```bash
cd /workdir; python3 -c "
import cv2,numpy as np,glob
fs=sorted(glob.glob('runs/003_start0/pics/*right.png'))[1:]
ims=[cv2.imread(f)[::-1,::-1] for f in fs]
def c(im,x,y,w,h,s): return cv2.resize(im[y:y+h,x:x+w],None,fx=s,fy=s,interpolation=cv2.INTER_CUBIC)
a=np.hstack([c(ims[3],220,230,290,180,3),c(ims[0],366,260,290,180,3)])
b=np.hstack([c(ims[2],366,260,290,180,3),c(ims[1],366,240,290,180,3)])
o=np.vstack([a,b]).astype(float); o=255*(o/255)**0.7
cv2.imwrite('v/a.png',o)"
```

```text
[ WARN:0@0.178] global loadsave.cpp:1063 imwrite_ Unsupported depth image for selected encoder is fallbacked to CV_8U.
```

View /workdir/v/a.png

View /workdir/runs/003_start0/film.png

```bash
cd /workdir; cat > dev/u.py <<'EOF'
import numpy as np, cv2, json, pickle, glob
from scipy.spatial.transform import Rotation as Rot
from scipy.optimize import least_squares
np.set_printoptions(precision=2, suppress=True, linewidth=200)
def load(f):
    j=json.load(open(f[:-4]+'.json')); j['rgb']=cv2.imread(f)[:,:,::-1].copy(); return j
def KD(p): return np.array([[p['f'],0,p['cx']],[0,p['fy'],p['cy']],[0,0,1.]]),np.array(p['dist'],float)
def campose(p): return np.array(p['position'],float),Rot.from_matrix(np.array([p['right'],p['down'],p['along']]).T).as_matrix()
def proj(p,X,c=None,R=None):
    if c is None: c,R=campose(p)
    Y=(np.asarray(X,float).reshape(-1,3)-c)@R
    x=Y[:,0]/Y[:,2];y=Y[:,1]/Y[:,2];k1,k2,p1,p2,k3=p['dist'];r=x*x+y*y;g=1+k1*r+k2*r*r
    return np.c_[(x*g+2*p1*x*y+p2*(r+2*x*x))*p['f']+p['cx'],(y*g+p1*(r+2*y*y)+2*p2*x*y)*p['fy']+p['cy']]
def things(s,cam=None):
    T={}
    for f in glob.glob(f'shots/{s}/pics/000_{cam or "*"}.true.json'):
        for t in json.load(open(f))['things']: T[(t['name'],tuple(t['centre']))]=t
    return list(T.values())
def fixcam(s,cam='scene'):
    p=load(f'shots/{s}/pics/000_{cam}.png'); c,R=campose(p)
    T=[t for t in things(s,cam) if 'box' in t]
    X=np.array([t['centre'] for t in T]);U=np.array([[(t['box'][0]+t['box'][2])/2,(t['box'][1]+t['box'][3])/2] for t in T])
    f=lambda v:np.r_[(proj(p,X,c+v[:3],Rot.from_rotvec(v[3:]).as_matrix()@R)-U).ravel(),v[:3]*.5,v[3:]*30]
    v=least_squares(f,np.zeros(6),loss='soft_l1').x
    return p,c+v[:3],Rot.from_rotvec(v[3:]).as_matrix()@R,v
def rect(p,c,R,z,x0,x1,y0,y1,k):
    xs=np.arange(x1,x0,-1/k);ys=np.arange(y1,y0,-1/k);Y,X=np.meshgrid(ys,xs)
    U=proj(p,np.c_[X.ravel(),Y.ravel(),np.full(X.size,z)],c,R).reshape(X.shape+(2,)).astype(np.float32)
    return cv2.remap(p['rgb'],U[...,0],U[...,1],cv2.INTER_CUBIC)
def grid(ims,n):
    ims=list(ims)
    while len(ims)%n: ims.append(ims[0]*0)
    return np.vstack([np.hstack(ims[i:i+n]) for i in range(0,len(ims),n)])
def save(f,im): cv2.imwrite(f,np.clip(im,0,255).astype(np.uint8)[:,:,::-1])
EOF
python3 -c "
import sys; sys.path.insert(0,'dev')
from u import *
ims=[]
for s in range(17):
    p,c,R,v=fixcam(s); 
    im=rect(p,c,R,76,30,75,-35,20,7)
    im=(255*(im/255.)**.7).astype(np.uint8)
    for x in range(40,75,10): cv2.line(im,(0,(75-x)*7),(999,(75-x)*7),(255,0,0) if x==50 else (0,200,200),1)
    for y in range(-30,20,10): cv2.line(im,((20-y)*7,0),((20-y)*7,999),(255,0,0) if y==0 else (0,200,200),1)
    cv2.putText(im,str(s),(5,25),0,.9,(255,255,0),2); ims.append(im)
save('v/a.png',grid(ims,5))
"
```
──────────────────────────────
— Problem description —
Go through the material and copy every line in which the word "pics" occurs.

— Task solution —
fs=sorted(glob.glob('runs/003_start0/pics/*right.png'))[1:]
    for f in glob.glob(f'shots/{s}/pics/000_{cam or "*"}.true.json'):
    p=load(f'shots/{s}/pics/000_{cam}.png'); c,R=campose(p)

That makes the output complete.